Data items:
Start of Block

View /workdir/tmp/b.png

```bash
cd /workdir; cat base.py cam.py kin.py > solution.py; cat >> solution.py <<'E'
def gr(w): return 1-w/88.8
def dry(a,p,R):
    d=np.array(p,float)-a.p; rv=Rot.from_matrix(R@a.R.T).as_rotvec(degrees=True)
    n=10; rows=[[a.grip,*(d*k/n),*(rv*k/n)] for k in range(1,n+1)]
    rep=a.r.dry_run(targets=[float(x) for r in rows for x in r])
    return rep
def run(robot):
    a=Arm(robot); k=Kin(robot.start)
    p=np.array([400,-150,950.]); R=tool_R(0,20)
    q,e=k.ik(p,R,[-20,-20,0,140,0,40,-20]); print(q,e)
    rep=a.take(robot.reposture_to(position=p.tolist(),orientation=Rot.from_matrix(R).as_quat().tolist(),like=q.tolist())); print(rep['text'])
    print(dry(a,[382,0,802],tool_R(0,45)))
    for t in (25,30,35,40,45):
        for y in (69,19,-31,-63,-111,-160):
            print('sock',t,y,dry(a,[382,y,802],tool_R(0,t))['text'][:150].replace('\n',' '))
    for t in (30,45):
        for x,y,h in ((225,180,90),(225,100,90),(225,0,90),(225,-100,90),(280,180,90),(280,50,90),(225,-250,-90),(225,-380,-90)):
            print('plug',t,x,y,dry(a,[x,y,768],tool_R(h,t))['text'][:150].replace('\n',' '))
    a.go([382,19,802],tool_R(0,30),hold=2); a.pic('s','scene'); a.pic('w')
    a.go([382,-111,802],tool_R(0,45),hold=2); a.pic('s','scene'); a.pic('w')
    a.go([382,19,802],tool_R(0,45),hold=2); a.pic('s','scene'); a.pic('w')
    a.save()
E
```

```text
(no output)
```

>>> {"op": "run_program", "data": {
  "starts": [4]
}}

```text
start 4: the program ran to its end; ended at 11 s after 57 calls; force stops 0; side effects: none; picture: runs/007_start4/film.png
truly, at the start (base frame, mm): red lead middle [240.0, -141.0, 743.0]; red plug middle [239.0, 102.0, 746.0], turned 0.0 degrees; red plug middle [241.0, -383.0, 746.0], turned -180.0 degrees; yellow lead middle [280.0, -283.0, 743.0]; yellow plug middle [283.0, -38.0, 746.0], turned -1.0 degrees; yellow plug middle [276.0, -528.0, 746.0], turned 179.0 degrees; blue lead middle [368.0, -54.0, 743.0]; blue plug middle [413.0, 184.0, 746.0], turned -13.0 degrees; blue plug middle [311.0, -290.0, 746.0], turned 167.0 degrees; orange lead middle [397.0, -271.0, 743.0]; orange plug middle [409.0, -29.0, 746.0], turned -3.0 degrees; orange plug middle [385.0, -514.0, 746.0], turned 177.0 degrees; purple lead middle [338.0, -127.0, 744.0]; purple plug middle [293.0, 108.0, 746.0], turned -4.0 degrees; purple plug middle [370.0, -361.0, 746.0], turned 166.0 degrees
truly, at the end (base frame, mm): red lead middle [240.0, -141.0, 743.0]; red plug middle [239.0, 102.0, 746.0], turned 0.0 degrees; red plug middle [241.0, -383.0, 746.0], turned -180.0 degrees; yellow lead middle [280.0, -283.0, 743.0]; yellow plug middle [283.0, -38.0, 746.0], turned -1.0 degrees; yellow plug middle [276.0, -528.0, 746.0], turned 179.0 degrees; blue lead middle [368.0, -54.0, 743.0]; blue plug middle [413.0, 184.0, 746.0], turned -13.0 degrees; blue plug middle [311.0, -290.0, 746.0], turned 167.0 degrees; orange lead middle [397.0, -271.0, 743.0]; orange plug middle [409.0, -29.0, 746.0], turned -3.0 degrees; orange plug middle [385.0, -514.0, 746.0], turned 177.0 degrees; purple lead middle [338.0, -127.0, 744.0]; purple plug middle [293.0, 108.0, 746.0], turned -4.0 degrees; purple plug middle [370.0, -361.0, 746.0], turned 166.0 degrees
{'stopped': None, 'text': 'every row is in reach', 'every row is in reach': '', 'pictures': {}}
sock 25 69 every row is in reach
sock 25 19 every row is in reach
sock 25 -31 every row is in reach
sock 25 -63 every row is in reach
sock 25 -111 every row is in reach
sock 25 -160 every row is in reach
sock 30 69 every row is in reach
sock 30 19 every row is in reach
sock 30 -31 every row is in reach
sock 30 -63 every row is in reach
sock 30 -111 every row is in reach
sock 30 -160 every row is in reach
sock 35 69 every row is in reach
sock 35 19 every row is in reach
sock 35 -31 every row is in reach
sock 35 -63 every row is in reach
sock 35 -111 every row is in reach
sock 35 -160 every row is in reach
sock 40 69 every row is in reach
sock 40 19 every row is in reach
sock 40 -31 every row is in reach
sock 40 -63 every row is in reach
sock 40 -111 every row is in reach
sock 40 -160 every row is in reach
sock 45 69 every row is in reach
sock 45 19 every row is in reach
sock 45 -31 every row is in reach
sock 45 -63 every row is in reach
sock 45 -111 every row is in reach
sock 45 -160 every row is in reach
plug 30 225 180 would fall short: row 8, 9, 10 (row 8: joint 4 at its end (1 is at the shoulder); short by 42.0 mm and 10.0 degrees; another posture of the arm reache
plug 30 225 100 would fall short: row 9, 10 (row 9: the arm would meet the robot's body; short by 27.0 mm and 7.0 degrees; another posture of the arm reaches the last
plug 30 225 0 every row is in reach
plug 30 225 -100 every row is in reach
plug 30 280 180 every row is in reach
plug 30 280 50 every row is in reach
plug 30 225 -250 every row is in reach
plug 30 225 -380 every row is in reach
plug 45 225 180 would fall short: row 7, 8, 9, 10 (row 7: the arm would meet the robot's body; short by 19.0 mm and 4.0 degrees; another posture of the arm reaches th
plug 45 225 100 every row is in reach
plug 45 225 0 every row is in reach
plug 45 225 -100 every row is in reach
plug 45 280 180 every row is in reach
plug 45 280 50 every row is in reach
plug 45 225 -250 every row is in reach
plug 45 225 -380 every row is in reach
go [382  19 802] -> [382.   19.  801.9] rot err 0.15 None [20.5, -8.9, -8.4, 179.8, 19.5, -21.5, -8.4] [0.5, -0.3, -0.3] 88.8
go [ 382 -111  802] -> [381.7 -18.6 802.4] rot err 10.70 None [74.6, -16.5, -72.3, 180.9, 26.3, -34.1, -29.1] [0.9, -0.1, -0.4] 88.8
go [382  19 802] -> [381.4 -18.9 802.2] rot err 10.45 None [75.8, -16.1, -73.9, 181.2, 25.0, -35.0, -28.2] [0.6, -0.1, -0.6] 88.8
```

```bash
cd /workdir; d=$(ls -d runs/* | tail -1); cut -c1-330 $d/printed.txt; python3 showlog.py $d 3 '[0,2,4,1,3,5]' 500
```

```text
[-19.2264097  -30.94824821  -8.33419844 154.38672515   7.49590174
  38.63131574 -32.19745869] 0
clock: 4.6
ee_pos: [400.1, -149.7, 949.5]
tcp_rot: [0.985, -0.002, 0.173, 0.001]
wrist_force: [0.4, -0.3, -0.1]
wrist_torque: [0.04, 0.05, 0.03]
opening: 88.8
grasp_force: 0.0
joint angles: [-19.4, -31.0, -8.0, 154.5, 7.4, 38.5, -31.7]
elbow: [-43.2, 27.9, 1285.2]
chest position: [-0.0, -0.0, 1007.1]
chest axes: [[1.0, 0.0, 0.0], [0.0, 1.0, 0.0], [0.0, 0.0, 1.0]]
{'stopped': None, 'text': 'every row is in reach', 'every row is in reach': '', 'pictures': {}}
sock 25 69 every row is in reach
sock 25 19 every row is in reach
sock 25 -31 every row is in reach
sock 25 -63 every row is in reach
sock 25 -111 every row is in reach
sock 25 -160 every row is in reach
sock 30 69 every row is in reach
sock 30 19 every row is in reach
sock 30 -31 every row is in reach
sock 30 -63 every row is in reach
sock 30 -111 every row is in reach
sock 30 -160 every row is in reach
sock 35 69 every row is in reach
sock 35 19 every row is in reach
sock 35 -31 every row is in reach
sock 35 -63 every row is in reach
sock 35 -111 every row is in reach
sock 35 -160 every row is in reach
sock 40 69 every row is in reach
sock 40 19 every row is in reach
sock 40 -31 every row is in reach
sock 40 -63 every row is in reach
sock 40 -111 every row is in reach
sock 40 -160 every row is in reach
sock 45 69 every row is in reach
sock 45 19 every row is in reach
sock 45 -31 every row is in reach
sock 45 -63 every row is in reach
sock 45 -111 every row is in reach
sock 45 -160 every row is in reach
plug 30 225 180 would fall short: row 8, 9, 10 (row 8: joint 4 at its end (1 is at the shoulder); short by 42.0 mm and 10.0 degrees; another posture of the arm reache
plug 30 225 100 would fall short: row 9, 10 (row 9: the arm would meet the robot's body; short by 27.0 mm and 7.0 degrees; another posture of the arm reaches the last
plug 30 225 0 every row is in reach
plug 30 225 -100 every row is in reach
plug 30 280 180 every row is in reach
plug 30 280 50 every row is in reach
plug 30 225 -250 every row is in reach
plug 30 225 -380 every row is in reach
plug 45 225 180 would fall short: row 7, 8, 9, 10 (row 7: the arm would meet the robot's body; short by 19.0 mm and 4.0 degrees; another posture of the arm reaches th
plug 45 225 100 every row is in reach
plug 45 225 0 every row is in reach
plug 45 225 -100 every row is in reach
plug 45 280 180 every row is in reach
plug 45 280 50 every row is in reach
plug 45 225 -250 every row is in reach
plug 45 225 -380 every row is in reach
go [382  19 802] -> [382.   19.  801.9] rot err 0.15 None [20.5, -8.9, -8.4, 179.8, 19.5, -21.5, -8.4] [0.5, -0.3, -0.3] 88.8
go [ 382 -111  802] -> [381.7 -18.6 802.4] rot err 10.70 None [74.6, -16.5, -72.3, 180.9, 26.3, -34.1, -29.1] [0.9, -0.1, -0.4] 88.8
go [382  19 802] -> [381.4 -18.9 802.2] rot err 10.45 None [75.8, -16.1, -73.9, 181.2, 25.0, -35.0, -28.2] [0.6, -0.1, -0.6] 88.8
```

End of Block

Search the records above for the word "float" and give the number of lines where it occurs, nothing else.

2